If you're wondering about the likelihood of ending up in Amsterdam by accident, let me say that if it was possible to take a wrong turn somewhere in Northern California and end up in the Netherlands, I would've done it. I wasn't planning to go to Amsterdam. Yet here I am. Because life enjoys veering seven degrees to the left and often the thing you didn't plan turns out much better than anything you would've planned and that's saying something because you consider yourself a rather impeccable planner, even though it sounds suspiciously like boasting when typed out like this. YES, I'M A TOTAL BRAGGART. IT'S FINE.

Before I left for Costa Rica, I mentioned Amsterdam in a post.

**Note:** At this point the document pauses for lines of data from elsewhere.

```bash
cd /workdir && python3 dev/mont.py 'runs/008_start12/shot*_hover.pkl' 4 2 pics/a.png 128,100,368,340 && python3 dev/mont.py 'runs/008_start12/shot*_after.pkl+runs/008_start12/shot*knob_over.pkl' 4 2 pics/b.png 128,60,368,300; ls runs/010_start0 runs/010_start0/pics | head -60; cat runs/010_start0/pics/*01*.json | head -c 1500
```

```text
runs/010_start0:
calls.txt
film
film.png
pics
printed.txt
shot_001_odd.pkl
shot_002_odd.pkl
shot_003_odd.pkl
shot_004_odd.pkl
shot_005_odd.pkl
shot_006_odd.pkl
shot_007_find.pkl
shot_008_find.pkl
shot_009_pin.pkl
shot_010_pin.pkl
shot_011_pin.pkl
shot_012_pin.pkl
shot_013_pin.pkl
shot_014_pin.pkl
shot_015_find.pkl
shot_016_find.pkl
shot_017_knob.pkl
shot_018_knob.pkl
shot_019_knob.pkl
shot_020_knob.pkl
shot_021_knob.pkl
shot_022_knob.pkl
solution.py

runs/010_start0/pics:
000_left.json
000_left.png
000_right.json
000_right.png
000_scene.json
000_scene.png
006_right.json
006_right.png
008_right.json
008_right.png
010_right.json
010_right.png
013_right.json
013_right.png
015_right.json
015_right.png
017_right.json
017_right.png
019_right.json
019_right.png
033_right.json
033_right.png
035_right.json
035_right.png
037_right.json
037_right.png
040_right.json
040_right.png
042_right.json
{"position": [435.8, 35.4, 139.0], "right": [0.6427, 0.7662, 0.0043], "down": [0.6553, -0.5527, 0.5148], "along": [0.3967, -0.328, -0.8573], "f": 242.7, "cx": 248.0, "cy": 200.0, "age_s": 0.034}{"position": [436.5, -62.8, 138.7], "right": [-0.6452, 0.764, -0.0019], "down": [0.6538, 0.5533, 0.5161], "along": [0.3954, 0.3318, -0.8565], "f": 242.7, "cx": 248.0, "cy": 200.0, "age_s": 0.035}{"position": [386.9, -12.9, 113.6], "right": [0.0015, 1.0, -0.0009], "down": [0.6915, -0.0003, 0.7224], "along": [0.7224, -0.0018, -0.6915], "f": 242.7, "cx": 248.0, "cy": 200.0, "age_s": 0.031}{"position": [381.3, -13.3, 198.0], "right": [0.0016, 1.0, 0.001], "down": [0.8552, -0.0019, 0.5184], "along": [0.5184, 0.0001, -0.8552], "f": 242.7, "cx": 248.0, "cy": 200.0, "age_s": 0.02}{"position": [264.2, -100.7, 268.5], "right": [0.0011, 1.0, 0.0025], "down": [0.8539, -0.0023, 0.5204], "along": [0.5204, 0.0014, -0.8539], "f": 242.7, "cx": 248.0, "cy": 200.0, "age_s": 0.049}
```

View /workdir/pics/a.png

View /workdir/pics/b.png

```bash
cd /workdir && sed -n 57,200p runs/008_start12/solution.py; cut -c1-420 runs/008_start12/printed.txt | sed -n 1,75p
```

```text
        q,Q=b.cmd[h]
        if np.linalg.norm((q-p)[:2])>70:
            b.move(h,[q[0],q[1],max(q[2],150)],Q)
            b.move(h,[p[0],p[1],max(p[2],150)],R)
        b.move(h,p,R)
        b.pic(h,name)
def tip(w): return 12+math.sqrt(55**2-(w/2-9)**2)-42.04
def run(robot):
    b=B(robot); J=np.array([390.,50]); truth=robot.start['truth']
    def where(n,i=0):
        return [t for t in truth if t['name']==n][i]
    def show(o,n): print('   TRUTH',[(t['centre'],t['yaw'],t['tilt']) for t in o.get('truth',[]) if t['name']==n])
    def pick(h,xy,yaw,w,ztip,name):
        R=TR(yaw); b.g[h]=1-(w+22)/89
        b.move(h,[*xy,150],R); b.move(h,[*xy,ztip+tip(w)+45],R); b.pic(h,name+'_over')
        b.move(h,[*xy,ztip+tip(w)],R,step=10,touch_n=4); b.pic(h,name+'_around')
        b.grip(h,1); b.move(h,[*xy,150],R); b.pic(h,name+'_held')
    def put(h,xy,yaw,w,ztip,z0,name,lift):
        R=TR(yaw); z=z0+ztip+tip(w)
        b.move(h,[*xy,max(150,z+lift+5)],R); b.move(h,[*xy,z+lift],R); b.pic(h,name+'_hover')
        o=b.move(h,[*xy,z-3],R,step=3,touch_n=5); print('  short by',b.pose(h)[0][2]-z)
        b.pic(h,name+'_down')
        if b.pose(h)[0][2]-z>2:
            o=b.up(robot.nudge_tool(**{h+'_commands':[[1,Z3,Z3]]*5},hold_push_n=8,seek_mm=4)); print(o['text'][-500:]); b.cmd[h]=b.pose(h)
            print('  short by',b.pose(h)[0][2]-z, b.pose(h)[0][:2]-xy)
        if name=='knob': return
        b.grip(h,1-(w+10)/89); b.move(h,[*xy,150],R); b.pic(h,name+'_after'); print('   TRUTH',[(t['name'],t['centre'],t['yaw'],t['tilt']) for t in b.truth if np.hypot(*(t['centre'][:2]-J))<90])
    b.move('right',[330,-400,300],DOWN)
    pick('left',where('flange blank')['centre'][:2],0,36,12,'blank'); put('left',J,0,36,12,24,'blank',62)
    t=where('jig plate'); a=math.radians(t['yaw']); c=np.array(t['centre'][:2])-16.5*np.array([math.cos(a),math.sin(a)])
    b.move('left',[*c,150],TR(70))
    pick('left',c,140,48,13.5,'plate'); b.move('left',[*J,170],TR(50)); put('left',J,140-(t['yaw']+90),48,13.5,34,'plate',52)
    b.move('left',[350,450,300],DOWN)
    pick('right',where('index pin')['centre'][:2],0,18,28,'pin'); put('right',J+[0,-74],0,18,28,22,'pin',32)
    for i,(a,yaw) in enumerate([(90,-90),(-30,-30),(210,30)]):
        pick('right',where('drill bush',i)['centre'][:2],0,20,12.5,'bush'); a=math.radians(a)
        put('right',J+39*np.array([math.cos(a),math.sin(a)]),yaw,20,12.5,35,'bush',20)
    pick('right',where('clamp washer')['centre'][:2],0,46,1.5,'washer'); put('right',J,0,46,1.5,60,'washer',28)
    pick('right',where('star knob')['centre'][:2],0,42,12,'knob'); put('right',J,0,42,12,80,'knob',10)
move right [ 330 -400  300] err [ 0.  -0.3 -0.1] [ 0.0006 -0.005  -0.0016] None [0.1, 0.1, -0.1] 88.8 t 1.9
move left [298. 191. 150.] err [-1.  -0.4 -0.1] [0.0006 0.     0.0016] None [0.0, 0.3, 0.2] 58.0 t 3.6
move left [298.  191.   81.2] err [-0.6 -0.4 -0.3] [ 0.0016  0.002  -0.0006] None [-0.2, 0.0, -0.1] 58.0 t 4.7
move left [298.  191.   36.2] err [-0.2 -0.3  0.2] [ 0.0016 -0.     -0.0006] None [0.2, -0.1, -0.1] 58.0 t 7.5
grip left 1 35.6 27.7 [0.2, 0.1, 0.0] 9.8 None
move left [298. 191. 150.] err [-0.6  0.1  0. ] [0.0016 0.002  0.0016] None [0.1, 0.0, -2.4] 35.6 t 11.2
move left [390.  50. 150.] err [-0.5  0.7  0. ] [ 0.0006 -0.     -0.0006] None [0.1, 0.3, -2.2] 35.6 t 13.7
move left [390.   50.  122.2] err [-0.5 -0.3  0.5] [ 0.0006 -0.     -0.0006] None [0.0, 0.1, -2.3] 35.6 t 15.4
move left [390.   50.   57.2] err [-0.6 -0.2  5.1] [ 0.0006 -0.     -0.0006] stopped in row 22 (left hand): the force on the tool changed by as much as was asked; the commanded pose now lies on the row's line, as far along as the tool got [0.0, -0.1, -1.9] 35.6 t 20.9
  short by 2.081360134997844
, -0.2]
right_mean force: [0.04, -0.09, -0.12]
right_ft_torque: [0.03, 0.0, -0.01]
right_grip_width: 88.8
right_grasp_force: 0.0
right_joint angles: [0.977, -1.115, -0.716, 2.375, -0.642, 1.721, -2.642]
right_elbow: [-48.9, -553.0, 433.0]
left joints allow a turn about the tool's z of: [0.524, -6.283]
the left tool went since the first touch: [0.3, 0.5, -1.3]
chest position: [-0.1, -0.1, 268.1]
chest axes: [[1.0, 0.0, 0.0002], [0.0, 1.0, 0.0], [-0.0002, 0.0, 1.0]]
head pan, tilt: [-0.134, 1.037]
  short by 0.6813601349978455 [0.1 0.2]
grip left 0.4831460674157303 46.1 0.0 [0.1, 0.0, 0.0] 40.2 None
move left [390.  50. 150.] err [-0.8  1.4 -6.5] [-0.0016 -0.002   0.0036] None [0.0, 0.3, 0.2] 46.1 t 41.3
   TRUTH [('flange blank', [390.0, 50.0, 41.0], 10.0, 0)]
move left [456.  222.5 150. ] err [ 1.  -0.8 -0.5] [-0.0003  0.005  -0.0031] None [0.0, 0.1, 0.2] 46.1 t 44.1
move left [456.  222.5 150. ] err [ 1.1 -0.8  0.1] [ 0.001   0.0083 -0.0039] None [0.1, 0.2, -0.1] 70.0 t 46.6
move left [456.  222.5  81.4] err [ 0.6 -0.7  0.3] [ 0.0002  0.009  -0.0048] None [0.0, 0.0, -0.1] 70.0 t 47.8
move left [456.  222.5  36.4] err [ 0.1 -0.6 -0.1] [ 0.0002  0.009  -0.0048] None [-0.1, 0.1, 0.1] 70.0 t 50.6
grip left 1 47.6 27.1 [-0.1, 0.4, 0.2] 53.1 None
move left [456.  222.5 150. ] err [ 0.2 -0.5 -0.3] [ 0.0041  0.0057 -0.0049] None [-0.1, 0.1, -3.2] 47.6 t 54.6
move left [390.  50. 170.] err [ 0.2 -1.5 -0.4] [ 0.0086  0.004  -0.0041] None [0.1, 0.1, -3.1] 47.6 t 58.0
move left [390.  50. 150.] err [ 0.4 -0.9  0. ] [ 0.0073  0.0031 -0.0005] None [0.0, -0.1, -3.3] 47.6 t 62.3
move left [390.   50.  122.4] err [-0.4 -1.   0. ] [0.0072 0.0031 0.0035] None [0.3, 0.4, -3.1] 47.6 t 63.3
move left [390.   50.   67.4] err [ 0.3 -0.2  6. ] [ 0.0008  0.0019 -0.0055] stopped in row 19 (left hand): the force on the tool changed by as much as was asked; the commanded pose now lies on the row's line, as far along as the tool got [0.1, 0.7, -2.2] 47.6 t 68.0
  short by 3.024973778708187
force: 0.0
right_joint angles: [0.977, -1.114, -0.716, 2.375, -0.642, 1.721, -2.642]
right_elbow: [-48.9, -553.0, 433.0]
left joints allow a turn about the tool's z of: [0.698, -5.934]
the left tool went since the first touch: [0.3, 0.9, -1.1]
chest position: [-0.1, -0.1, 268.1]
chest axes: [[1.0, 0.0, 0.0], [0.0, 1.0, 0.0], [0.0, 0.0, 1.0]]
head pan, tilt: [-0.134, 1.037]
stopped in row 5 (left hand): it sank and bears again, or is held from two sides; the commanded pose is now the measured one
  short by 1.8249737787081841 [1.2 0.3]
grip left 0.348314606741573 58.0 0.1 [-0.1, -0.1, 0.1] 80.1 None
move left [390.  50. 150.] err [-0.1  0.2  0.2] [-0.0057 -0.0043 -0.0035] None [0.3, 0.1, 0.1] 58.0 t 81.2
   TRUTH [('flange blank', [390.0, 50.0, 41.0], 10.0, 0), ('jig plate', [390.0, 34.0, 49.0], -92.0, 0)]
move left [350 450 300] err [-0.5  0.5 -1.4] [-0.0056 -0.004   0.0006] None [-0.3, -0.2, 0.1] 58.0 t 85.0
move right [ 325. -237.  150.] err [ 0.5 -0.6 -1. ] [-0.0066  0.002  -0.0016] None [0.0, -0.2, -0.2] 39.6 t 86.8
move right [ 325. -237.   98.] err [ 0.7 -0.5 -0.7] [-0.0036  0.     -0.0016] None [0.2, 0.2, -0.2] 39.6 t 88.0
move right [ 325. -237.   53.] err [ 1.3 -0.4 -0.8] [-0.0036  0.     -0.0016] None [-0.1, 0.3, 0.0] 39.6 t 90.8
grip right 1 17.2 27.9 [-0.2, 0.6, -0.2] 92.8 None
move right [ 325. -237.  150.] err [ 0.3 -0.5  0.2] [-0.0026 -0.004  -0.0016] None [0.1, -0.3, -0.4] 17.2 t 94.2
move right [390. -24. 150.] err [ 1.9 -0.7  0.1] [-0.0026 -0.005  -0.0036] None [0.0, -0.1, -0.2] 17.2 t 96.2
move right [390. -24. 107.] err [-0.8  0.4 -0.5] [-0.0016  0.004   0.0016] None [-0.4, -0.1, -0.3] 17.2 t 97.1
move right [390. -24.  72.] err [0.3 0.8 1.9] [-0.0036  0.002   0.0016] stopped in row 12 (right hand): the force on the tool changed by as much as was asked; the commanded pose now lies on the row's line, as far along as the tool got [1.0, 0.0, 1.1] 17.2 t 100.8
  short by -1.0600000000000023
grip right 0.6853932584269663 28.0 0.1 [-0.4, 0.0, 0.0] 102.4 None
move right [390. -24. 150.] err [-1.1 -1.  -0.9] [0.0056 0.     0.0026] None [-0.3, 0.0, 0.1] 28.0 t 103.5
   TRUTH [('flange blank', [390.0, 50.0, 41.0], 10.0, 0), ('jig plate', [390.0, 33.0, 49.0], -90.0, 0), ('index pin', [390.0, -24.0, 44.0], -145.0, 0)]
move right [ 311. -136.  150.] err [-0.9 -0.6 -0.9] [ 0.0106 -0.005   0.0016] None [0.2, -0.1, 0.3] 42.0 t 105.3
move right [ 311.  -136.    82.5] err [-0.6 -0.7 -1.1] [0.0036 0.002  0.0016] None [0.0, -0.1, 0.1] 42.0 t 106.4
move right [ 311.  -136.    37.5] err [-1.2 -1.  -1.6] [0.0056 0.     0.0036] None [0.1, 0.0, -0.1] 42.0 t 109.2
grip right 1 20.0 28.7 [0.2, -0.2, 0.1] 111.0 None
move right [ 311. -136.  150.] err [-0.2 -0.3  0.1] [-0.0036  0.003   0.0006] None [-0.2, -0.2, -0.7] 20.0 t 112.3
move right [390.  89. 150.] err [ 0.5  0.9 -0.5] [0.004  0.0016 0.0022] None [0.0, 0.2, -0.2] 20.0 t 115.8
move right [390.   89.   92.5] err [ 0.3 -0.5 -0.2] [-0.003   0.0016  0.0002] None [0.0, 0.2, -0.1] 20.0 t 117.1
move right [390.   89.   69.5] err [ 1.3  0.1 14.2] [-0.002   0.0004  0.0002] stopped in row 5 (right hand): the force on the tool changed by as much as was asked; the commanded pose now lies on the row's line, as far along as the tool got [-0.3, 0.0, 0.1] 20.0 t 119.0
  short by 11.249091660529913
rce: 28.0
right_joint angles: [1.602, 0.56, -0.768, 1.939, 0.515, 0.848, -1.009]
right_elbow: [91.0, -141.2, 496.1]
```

Because it was the first city that occurred to me when I needed a random location to end a sentence. Ten minutes later, I got an email from Nicolien saying that she had an apartment in Amsterdam and she was going to Serbia for a month and would I like to come to Holland and watch her cats while she was gone? WHY, YES. YES, I WOULD LIKE TO LIVE IN YOUR AMSTERDAM APARTMENT WITH YOUR CATS.

If you've ever wondered if a blog can wield some serious juju, let me assure you that it can. Make a joke about Amsterdam, end up living there for a month. I think we should all try to maximize whatever wordpress magic lives here. Ahem.

I WOULD LIKE AN APARTMENT IN NEW YORK THIS FALL, TWENTY THOUSAND DOLLARS, AND A STUFFED PANDA. I MEAN, A REAL PANDA WOULD BE AWESOME BUT I BET THOSE THINGS EAT A LOT AND FEEDING BAMBOO TO A GIANT BEAR EVERY DAY SOUNDS LIKE A HASSLE.

Now it's your turn! What would you like the blog genie to bring you? Leave it in the comments. May I suggest using the caps lock key? Everything works better in caps lock.

(I'll keep you posted on whether or not the universe coughs up any pandas or New York apartments.)

So I'm in Amsterdam for a month, staying in a lovely little apartment with two cats.

photo (50)
photo (50)

Amstercat

My first full day here, Nicolien and her husband took me around the city. We walked past canals and wolfed down a huge pot of cheese fondue and I drank more beer in a day than I've had in the past year. It's a beautiful city, especially in the rare July sun. Every so often, we'd pass a building that pitched forward, as if it was straining to catch up with time. But they never fall, the houses just hover a few feet in front of their neighbors, like they can't wait to find out what's next. I know how they feel.